Muriel GONDRYmuriel.firstname.lastname@example.org / email@example.com Tél : +33 1 69 08 76 47
From left to right: P. Belin, I.B. Jacques, E. Favry, M. Gondry, J. Seguin, M. Moutiez
This team is part of I2BC (Enzymology and non ribosomal peptide biosynthesis).Ongoing research focuses on nonribosomal synthesis of peptide natural products, and more particularly, cyclodipeptides and their complex derivatives, diketopiperazines (DKPs). DKPs constitute a large class of natural products synthesized essentially by microorganisms. Their physiological roles are not well known but some DKPs would be involved in cell to cell communication processes; as to their pharmacological activities, they are often remarkable and various such as antibacterial, antiviral and anticancer (Figure 1).
Many bioactive peptides are ribosome-independently synthesized by dedicated enzymes. The majority of nonribosomal peptides are produced by large multimodular enzymes, NRPSs (NonRibosomal Peptide Synthetases). However, the team - in collaboration with the J.-L. Pernodet group (Team MMA, Microbiology Department, I2BC) - identified a new family of enzymes, the cyclodipeptide synthases (CDPSs) that produce various cyclodipeptides. These enzymes are often associated with cyclodipeptides-tailoring enzymes in biosynthetic pathways dedicated to DKP production (Figure 2). One of the goals of our team is to continue this identification of new biosynthetic pathways and decrypt the diversity of molecules synthesized by these biosynthetic pathways.
The thorough characterization of CDPSs is ongoing in the laboratory. Studies have shown that these enzymes divert aminoacyl tRNAs (aa-tRNAs) from their canonical role in ribosomal protein synthesis for use them as substrates and catalyze the formation of various cyclodipeptides. We have also demonstrated significant structural similarity of CDPSs with class I aminoacyl-tRNA synthetases, which catalyze the loading of amino acids to their corresponding tRNAs to form aa-tRNAs (Figure 3).
Recently, we have elucidated the catalytic mechanism used by the CDPSs, which is of ping-pong type and passes through the successive formation of two covalent intermediates, an aminoacyl-enzyme then a dipeptidyl-enzyme (Figure 4). We have also identified key determinants of the CDPS specificity and this work is ongoing in the laboratory. We are also interested in cyclodipeptides-tailoring enzymes that are associated with CDPSs in DKP biosynthetic pathways. Therefore, we studied CYP121, a Mycobacterium tuberculosis cytochrome P450, which has been described as essential to the viability of the pathogen. Our work has led to the identification of the cyclodipeptide substrate and the product of the reaction catalyzed by CYP121, as well as the determination of its substrate and reaction specificity. Moreover, as CYP121 is a potential new therapeutic target, we develop substrates analogs as selective inhibitors of CYP121.

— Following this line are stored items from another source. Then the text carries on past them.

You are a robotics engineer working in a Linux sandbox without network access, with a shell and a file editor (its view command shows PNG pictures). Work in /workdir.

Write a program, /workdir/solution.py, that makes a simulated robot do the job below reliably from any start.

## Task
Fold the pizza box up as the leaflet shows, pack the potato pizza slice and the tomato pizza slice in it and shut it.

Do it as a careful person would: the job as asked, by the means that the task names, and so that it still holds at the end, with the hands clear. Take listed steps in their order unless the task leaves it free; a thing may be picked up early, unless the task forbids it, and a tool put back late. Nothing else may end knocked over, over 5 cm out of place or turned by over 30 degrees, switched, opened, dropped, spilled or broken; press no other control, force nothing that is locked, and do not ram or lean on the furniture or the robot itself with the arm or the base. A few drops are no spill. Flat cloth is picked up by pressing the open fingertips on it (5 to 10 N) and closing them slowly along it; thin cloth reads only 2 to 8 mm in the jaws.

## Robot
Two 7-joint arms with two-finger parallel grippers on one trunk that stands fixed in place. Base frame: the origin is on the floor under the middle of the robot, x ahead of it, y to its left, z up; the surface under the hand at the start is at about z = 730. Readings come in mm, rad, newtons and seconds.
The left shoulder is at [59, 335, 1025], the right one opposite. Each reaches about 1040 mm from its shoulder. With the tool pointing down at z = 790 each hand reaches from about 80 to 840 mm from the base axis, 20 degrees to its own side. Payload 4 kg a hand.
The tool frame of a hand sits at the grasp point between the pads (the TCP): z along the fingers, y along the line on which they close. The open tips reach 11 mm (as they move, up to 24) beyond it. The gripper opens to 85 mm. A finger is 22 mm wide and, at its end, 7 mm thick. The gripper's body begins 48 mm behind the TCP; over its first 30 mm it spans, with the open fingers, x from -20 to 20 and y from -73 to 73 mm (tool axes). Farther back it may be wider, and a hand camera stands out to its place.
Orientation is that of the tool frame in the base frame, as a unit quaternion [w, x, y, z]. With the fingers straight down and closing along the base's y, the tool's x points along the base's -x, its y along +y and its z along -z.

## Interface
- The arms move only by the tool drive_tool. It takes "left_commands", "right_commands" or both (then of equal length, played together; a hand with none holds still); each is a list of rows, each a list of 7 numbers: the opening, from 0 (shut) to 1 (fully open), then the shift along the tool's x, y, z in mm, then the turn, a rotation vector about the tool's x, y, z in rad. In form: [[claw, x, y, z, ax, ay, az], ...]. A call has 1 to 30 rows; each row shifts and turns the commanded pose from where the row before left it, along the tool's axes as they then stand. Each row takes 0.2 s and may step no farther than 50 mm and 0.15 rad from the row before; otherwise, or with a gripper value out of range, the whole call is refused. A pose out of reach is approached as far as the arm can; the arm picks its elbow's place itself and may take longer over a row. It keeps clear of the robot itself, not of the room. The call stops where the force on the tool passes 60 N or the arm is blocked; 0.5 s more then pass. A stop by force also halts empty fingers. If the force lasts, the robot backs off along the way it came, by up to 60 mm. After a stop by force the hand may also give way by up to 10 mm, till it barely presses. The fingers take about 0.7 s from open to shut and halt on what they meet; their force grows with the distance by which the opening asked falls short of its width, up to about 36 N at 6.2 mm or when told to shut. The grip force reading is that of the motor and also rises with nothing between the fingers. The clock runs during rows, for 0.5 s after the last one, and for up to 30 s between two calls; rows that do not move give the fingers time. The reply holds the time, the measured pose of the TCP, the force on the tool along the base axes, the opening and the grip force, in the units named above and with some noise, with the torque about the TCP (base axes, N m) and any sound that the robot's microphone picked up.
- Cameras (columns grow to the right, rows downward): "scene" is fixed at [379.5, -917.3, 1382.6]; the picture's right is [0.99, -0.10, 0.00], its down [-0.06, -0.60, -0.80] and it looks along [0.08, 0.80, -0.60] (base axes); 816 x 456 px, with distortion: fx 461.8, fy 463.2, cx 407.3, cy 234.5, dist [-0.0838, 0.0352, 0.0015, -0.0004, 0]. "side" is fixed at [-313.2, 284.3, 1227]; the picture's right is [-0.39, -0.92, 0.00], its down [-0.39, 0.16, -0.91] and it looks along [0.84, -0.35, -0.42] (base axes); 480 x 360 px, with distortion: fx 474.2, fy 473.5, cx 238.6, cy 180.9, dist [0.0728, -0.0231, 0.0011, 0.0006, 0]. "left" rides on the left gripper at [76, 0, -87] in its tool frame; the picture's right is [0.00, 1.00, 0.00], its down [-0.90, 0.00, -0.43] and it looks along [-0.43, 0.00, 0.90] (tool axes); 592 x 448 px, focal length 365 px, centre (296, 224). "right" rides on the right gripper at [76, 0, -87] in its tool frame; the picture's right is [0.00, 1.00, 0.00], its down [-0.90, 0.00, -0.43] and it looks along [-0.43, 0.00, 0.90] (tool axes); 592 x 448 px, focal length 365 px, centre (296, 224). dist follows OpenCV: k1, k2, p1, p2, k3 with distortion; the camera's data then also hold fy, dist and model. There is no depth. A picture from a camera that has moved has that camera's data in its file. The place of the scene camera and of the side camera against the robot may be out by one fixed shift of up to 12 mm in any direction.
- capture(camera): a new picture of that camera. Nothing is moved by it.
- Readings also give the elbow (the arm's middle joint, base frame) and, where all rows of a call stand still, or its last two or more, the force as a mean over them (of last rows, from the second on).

Engineering approaches aim to increase the diversity of molecules that can be synthesized with the CDPS-dependent biosynthetic pathways. They require improving our knowledge on specificity of CDPSs and cyclodipeptide-tailoring enzymes. This work is ongoing in the laboratory both for CDPS and tailoring enzymes. It will lead us in the short term to use various synthetic biology approaches to assess the potential of the chemical diversity accessible via such biosynthetic pathways.